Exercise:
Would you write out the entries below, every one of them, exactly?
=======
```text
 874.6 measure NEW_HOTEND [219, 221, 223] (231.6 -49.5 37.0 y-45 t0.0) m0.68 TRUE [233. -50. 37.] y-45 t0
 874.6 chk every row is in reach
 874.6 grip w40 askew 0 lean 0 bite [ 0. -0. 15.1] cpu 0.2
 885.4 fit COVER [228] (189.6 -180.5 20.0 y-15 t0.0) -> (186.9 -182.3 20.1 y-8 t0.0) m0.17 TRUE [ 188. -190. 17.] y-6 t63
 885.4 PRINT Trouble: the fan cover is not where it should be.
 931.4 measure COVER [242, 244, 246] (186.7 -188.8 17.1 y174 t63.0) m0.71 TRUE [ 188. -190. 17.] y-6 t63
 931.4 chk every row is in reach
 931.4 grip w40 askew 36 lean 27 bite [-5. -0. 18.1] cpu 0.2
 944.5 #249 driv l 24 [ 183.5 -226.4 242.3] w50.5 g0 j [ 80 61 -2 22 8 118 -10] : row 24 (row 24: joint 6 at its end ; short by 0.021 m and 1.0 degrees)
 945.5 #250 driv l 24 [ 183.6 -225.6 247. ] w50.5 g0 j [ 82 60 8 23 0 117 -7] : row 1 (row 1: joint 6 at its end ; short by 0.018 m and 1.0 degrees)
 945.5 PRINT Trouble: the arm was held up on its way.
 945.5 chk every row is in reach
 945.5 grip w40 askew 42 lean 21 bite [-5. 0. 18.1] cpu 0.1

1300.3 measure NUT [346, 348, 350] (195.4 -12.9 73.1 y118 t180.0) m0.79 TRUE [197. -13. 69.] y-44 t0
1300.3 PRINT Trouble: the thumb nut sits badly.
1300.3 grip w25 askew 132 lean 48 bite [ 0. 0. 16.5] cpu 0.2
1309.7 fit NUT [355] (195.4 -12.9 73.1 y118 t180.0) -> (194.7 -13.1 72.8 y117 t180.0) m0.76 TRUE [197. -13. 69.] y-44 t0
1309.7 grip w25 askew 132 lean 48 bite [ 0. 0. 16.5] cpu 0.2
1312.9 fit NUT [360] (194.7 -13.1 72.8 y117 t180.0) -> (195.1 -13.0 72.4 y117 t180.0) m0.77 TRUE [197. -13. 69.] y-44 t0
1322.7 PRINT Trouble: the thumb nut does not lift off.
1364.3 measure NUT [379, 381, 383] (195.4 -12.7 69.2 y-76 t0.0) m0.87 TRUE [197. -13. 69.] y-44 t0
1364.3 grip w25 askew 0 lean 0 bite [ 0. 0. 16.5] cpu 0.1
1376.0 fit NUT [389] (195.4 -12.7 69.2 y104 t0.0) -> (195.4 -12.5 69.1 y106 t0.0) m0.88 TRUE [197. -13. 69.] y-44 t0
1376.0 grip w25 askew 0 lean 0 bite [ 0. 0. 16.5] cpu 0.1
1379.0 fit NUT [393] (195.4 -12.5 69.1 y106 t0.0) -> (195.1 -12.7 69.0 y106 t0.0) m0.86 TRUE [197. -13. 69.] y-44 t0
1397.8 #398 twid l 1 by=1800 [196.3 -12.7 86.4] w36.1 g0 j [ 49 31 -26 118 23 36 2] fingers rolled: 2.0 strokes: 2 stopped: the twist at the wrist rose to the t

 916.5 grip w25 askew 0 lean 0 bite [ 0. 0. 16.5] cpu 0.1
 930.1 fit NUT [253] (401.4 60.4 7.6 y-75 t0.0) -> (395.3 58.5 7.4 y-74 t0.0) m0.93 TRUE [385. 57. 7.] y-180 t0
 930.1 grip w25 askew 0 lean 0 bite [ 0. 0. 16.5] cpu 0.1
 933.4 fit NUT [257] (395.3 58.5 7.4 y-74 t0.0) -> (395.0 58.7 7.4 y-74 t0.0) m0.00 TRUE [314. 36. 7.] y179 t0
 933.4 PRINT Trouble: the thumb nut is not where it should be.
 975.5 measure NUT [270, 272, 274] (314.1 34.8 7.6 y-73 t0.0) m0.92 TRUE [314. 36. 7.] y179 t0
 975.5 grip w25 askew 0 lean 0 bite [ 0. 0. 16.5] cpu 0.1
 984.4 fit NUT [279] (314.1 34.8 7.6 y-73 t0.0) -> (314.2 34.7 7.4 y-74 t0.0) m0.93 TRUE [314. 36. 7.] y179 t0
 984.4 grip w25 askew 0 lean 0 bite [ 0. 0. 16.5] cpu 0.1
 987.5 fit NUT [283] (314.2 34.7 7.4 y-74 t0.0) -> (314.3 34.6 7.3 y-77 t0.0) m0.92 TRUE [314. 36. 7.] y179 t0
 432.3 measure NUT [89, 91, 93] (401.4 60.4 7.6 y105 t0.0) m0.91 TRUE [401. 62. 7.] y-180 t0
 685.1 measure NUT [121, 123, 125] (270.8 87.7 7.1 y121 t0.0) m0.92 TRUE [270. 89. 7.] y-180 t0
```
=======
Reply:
```text
 874.6 measure NEW_HOTEND [219, 221, 223] (231.6 -49.5 37.0 y-45 t0.0) m0.68 TRUE [233. -50. 37.] y-45 t0
 874.6 chk every row is in reach
 874.6 grip w40 askew 0 lean 0 bite [ 0. -0. 15.1] cpu 0.2
 885.4 fit COVER [228] (189.6 -180.5 20.0 y-15 t0.0) -> (186.9 -182.3 20.1 y-8 t0.0) m0.17 TRUE [ 188. -190. 17.] y-6 t63
 885.4 PRINT Trouble: the fan cover is not where it should be.
 931.4 measure COVER [242, 244, 246] (186.7 -188.8 17.1 y174 t63.0) m0.71 TRUE [ 188. -190. 17.] y-6 t63
 931.4 chk every row is in reach
 931.4 grip w40 askew 36 lean 27 bite [-5. -0. 18.1] cpu 0.2
 944.5 #249 driv l 24 [ 183.5 -226.4 242.3] w50.5 g0 j [ 80 61 -2 22 8 118 -10] : row 24 (row 24: joint 6 at its end ; short by 0.021 m and 1.0 degrees)
 945.5 #250 driv l 24 [ 183.6 -225.6 247. ] w50.5 g0 j [ 82 60 8 23 0 117 -7] : row 1 (row 1: joint 6 at its end ; short by 0.018 m and 1.0 degrees)
 945.5 PRINT Trouble: the arm was held up on its way.
 945.5 chk every row is in reach
 945.5 grip w40 askew 42 lean 21 bite [-5. 0. 18.1] cpu 0.1

1300.3 measure NUT [346, 348, 350] (195.4 -12.9 73.1 y118 t180.0) m0.79 TRUE [197. -13. 69.] y-44 t0
1300.3 PRINT Trouble: the thumb nut sits badly.
1300.3 grip w25 askew 132 lean 48 bite [ 0. 0. 16.5] cpu 0.2
1309.7 fit NUT [355] (195.4 -12.9 73.1 y118 t180.0) -> (194.7 -13.1 72.8 y117 t180.0) m0.76 TRUE [197. -13. 69.] y-44 t0
1309.7 grip w25 askew 132 lean 48 bite [ 0. 0. 16.5] cpu 0.2
1312.9 fit NUT [360] (194.7 -13.1 72.8 y117 t180.0) -> (195.1 -13.0 72.4 y117 t180.0) m0.77 TRUE [197. -13. 69.] y-44 t0
1322.7 PRINT Trouble: the thumb nut does not lift off.
1364.3 measure NUT [379, 381, 383] (195.4 -12.7 69.2 y-76 t0.0) m0.87 TRUE [197. -13. 69.] y-44 t0
1364.3 grip w25 askew 0 lean 0 bite [ 0. 0. 16.5] cpu 0.1
1376.0 fit NUT [389] (195.4 -12.7 69.2 y104 t0.0) -> (195.4 -12.5 69.1 y106 t0.0) m0.88 TRUE [197. -13. 69.] y-44 t0
1376.0 grip w25 askew 0 lean 0 bite [ 0. 0. 16.5] cpu 0.1
1379.0 fit NUT [393] (195.4 -12.5 69.1 y106 t0.0) -> (195.1 -12.7 69.0 y106 t0.0) m0.86 TRUE [197. -13. 69.] y-44 t0
1397.8 #398 twid l 1 by=1800 [196.3 -12.7 86.4] w36.1 g0 j [ 49 31 -26 118 23 36 2] fingers rolled: 2.0 strokes: 2 stopped: the twist at the wrist rose to the t

 916.5 grip w25 askew 0 lean 0 bite [ 0. 0. 16.5] cpu 0.1
 930.1 fit NUT [253] (401.4 60.4 7.6 y-75 t0.0) -> (395.3 58.5 7.4 y-74 t0.0) m0.93 TRUE [385. 57. 7.] y-180 t0
 930.1 grip w25 askew 0 lean 0 bite [ 0. 0. 16.5] cpu 0.1
 933.4 fit NUT [257] (395.3 58.5 7.4 y-74 t0.0) -> (395.0 58.7 7.4 y-74 t0.0) m0.00 TRUE [314. 36. 7.] y179 t0
 933.4 PRINT Trouble: the thumb nut is not where it should be.
 975.5 measure NUT [270, 272, 274] (314.1 34.8 7.6 y-73 t0.0) m0.92 TRUE [314. 36. 7.] y179 t0
 975.5 grip w25 askew 0 lean 0 bite [ 0. 0. 16.5] cpu 0.1
 984.4 fit NUT [279] (314.1 34.8 7.6 y-73 t0.0) -> (314.2 34.7 7.4 y-74 t0.0) m0.93 TRUE [314. 36. 7.] y179 t0
 984.4 grip w25 askew 0 lean 0 bite [ 0. 0. 16.5] cpu 0.1
 987.5 fit NUT [283] (314.2 34.7 7.4 y-74 t0.0) -> (314.3 34.6 7.3 y-77 t0.0) m0.92 TRUE [314. 36. 7.] y179 t0
 432.3 measure NUT [89, 91, 93] (401.4 60.4 7.6 y105 t0.0) m0.91 TRUE [401. 62. 7.] y-180 t0
 685.1 measure NUT [121, 123, 125] (270.8 87.7 7.1 y121 t0.0) m0.92 TRUE [270. 89. 7.] y-180 t0
```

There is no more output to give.